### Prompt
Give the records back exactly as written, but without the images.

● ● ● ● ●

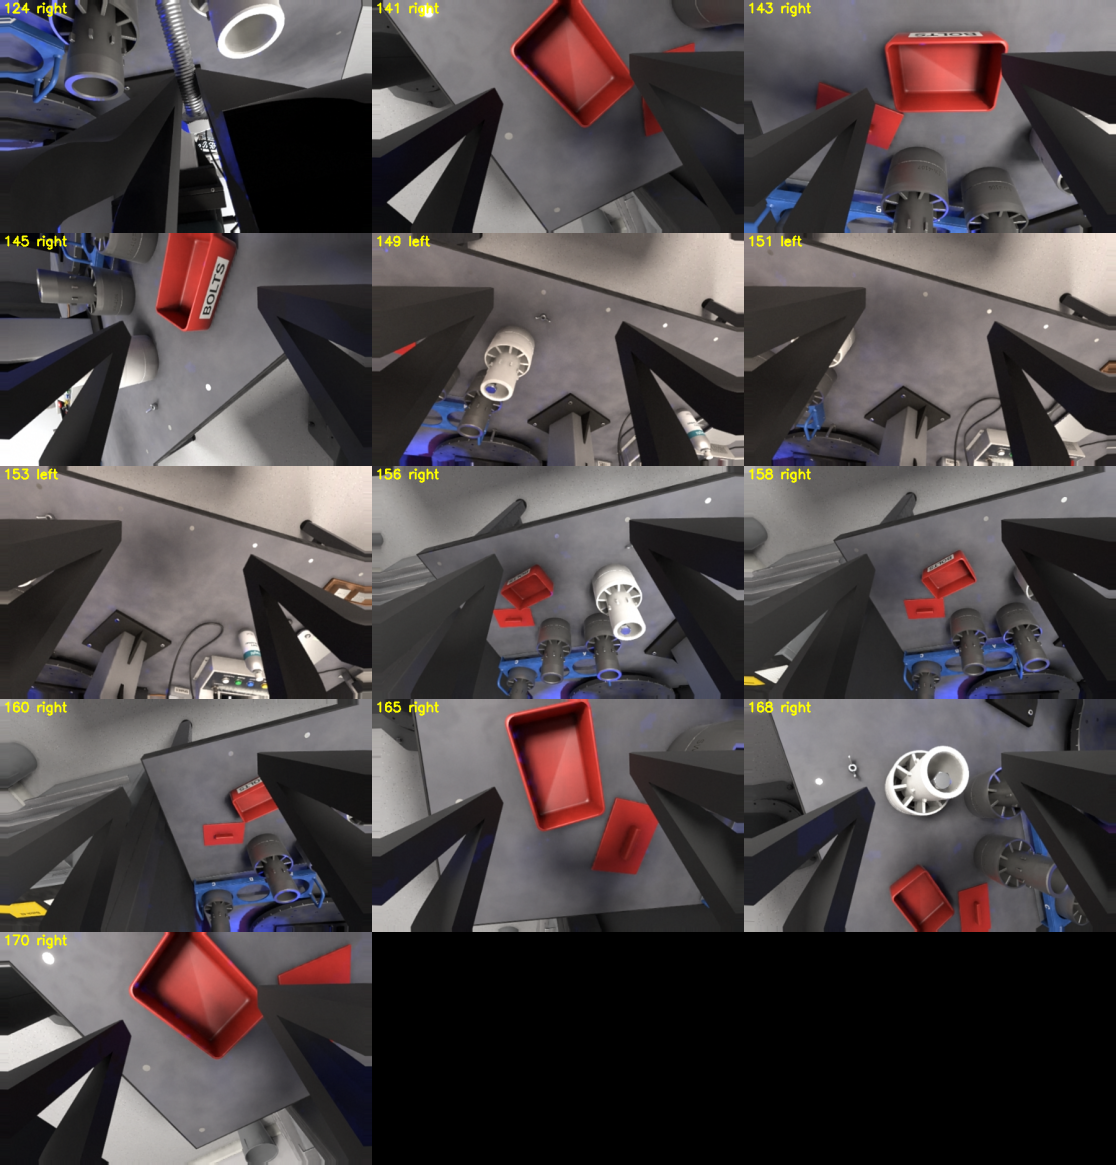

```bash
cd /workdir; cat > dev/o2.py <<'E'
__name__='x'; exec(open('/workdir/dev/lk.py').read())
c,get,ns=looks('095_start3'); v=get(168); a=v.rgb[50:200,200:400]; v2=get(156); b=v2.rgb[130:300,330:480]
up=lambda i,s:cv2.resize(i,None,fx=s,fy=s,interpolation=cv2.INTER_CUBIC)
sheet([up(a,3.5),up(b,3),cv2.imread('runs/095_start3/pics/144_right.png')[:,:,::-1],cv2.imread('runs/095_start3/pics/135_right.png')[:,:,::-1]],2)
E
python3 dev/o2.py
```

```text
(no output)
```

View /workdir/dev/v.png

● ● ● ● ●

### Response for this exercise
```bash
cd /workdir; cat > dev/o2.py <<'E'
__name__='x'; exec(open('/workdir/dev/lk.py').read())
c,get,ns=looks('095_start3'); v=get(168); a=v.rgb[50:200,200:400]; v2=get(156); b=v2.rgb[130:300,330:480]
up=lambda i,s:cv2.resize(i,None,fx=s,fy=s,interpolation=cv2.INTER_CUBIC)
sheet([up(a,3.5),up(b,3),cv2.imread('runs/095_start3/pics/144_right.png')[:,:,::-1],cv2.imread('runs/095_start3/pics/135_right.png')[:,:,::-1]],2)
E
python3 dev/o2.py
```

```text
(no output)
```

View /workdir/dev/v.png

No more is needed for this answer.